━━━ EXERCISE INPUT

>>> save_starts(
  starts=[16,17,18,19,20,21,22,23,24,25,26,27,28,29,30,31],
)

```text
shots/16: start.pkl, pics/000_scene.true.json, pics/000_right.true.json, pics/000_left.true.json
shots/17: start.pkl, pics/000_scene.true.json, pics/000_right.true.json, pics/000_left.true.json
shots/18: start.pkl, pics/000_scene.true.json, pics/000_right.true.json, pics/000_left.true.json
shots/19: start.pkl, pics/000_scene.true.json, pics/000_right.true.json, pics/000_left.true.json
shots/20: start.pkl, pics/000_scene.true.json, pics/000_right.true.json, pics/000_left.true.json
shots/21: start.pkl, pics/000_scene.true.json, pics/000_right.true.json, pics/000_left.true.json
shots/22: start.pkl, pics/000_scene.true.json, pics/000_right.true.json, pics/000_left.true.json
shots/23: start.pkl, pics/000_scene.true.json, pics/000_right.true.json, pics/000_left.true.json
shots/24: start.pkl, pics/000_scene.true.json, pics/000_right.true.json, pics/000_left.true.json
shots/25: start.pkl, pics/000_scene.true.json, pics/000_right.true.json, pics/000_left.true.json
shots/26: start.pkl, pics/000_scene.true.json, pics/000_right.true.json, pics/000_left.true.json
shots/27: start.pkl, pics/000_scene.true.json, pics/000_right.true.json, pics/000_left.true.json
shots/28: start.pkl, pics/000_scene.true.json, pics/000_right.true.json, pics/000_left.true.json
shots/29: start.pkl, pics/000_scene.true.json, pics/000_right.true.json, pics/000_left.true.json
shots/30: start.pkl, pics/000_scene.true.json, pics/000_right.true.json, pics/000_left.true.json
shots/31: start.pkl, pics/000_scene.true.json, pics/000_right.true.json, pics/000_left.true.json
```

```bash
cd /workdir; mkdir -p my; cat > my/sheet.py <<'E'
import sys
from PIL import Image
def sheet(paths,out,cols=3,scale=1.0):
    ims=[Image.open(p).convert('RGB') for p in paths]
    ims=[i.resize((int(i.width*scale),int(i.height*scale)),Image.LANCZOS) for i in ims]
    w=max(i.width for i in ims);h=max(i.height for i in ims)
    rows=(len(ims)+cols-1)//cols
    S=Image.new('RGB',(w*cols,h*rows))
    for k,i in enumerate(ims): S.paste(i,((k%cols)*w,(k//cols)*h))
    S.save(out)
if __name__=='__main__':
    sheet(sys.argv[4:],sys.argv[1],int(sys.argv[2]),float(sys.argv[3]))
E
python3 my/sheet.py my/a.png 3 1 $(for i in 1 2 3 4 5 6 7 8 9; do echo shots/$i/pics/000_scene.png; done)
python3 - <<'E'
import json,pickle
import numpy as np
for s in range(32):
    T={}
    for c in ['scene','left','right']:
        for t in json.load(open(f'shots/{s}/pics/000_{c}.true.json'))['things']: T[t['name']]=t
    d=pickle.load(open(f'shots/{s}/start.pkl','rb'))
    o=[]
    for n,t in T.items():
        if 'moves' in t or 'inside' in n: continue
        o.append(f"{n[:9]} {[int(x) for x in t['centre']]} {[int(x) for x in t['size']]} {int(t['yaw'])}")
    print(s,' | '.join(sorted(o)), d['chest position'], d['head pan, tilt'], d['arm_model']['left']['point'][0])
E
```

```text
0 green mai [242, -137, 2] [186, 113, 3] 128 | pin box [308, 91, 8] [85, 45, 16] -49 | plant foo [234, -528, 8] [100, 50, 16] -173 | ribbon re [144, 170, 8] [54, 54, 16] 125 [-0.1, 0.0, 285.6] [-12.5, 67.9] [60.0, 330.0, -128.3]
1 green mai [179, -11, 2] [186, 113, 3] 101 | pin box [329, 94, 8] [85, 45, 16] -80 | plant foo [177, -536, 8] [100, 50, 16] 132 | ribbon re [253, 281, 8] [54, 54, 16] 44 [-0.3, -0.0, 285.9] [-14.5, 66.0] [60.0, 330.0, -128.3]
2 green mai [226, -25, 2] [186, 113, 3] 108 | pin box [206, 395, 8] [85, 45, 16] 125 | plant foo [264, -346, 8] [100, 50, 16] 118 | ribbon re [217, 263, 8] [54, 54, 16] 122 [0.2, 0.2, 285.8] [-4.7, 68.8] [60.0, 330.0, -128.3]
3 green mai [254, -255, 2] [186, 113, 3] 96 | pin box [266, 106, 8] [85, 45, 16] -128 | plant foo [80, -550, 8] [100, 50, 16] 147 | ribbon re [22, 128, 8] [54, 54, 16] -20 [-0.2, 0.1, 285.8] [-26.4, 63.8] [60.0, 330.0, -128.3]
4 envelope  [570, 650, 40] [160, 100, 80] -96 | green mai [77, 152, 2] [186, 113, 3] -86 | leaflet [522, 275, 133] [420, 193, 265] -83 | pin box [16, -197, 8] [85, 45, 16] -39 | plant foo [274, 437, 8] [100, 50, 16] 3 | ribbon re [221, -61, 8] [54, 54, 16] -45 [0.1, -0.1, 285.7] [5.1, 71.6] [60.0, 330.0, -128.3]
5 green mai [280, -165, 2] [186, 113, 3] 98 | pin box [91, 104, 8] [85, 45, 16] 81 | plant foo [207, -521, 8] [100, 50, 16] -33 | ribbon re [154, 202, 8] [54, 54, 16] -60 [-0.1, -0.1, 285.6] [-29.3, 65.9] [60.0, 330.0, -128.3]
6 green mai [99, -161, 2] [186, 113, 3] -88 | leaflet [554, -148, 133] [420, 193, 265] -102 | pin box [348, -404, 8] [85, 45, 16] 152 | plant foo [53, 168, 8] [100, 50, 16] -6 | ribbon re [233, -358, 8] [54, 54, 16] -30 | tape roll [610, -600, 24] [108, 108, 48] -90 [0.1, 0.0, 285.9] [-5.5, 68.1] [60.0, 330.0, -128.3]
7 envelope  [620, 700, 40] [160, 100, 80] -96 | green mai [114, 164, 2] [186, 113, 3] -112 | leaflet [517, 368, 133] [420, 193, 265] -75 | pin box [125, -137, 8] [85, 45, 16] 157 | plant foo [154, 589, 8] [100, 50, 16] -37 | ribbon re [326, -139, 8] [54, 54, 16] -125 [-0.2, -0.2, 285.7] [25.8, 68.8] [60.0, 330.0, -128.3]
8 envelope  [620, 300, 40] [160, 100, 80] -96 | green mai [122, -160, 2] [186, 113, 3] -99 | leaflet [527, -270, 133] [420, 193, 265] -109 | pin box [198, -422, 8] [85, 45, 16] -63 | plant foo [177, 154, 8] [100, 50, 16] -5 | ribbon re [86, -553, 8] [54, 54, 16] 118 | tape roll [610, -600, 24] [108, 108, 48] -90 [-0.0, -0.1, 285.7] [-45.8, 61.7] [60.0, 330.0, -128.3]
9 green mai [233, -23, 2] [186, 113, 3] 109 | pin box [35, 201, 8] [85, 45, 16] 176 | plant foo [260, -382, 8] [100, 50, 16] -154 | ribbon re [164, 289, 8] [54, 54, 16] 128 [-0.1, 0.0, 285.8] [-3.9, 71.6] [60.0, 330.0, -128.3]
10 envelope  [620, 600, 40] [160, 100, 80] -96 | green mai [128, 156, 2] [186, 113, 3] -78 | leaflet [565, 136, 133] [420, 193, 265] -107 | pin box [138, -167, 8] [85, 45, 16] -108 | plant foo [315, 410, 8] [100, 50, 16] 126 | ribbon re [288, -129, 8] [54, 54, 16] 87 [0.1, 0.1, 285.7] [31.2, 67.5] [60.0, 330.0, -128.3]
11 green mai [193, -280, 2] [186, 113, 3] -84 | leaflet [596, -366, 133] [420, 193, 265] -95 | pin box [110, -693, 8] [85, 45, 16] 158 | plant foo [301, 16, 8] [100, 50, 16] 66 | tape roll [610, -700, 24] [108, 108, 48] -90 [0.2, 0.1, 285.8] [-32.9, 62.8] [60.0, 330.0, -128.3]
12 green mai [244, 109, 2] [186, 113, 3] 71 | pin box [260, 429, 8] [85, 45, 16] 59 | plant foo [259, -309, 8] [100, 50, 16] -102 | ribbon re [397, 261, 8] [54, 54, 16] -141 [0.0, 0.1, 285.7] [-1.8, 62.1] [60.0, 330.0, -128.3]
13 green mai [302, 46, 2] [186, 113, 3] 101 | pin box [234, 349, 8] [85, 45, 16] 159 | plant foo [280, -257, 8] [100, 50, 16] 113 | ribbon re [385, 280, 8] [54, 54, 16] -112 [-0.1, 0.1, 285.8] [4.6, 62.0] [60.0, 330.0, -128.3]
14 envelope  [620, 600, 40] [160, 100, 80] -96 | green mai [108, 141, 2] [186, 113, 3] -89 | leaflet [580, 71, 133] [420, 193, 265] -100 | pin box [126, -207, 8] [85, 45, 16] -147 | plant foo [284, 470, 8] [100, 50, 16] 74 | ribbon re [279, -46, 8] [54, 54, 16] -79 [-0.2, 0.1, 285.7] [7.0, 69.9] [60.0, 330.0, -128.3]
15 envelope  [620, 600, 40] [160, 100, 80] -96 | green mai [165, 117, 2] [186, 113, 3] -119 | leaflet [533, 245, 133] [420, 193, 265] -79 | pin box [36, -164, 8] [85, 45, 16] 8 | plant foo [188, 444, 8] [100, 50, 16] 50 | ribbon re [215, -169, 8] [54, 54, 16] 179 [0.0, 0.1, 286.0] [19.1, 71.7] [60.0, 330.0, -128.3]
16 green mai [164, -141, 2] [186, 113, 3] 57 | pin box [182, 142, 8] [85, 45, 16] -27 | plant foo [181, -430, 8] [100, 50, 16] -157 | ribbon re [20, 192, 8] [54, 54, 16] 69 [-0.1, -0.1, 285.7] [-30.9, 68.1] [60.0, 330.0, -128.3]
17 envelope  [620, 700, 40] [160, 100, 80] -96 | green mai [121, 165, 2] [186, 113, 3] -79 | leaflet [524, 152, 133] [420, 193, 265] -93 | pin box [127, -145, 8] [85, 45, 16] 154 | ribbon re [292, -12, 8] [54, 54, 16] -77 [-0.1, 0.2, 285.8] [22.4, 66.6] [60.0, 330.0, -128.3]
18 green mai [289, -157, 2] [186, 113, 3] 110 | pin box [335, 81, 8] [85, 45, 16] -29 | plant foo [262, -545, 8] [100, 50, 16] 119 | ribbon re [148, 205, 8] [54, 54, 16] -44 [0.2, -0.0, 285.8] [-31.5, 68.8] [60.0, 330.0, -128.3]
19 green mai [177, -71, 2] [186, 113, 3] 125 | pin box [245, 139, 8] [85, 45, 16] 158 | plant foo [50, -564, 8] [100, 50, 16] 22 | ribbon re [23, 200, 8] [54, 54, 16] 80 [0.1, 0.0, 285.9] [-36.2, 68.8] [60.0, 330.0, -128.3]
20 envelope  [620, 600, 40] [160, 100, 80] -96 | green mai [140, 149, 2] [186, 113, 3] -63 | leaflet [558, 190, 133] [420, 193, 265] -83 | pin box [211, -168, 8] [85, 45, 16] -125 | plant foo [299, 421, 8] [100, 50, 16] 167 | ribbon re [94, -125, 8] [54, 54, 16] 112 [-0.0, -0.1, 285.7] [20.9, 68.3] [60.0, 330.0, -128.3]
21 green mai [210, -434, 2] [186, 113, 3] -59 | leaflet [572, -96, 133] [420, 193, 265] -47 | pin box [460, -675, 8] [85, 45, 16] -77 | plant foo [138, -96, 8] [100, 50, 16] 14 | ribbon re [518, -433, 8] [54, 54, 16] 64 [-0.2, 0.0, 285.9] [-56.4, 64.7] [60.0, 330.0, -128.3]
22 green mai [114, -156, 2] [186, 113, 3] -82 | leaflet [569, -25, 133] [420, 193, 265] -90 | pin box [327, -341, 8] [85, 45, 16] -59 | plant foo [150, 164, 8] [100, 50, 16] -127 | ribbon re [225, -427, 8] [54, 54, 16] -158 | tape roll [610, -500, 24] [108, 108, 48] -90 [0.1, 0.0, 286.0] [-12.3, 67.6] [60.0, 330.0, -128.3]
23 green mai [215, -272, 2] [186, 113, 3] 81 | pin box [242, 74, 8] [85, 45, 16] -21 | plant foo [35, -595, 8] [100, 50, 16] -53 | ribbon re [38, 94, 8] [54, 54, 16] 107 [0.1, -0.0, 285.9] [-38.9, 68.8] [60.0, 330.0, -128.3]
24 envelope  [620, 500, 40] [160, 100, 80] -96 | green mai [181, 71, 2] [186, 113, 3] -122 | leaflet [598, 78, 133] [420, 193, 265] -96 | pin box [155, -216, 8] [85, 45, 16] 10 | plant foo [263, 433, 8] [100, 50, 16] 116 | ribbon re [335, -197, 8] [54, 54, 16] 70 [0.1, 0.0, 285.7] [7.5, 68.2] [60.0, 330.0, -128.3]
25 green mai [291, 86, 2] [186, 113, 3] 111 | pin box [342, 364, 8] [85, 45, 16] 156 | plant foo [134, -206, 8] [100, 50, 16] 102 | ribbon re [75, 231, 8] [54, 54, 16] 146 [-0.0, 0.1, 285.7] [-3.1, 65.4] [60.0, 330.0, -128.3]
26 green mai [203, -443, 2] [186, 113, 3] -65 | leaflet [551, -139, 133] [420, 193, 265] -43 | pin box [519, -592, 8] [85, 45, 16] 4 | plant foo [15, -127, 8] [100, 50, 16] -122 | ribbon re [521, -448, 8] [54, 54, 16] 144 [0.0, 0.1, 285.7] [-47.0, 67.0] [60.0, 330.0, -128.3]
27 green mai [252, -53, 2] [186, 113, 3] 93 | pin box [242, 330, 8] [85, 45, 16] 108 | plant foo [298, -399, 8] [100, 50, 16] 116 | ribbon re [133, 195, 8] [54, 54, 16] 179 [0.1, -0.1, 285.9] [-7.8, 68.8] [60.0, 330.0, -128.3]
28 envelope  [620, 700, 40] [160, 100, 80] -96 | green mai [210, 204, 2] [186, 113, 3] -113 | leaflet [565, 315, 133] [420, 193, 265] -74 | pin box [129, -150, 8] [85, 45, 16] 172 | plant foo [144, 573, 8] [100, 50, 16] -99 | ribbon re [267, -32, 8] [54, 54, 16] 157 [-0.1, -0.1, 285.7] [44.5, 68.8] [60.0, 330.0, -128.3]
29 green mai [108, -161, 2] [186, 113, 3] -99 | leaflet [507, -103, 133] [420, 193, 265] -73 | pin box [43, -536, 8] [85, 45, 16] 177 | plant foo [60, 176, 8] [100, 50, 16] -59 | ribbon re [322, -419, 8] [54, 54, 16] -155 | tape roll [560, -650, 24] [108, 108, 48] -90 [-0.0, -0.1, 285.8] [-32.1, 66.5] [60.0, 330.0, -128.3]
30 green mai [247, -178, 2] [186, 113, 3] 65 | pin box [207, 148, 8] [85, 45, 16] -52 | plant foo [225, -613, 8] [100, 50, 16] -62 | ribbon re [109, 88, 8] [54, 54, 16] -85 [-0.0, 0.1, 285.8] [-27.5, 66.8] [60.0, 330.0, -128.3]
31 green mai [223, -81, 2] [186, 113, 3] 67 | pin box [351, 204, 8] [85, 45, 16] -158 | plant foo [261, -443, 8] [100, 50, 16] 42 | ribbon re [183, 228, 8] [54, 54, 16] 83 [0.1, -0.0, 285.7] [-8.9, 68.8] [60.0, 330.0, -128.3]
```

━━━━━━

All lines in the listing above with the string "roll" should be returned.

6 green mai [99, -161, 2] [186, 113, 3] -88 | leaflet [554, -148, 133] [420, 193, 265] -102 | pin box [348, -404, 8] [85, 45, 16] 152 | plant foo [53, 168, 8] [100, 50, 16] -6 | ribbon re [233, -358, 8] [54, 54, 16] -30 | tape roll [610, -600, 24] [108, 108, 48] -90 [0.1, 0.0, 285.9] [-5.5, 68.1] [60.0, 330.0, -128.3]
8 envelope  [620, 300, 40] [160, 100, 80] -96 | green mai [122, -160, 2] [186, 113, 3] -99 | leaflet [527, -270, 133] [420, 193, 265] -109 | pin box [198, -422, 8] [85, 45, 16] -63 | plant foo [177, 154, 8] [100, 50, 16] -5 | ribbon re [86, -553, 8] [54, 54, 16] 118 | tape roll [610, -600, 24] [108, 108, 48] -90 [-0.0, -0.1, 285.7] [-45.8, 61.7] [60.0, 330.0, -128.3]
11 green mai [193, -280, 2] [186, 113, 3] -84 | leaflet [596, -366, 133] [420, 193, 265] -95 | pin box [110, -693, 8] [85, 45, 16] 158 | plant foo [301, 16, 8] [100, 50, 16] 66 | tape roll [610, -700, 24] [108, 108, 48] -90 [0.2, 0.1, 285.8] [-32.9, 62.8] [60.0, 330.0, -128.3]
22 green mai [114, -156, 2] [186, 113, 3] -82 | leaflet [569, -25, 133] [420, 193, 265] -90 | pin box [327, -341, 8] [85, 45, 16] -59 | plant foo [150, 164, 8] [100, 50, 16] -127 | ribbon re [225, -427, 8] [54, 54, 16] -158 | tape roll [610, -500, 24] [108, 108, 48] -90 [0.1, 0.0, 286.0] [-12.3, 67.6] [60.0, 330.0, -128.3]
29 green mai [108, -161, 2] [186, 113, 3] -99 | leaflet [507, -103, 133] [420, 193, 265] -73 | pin box [43, -536, 8] [85, 45, 16] 177 | plant foo [60, 176, 8] [100, 50, 16] -59 | ribbon re [322, -419, 8] [54, 54, 16] -155 | tape roll [560, -650, 24] [108, 108, 48] -90 [-0.0, -0.1, 285.8] [-32.1, 66.5] [60.0, 330.0, -128.3]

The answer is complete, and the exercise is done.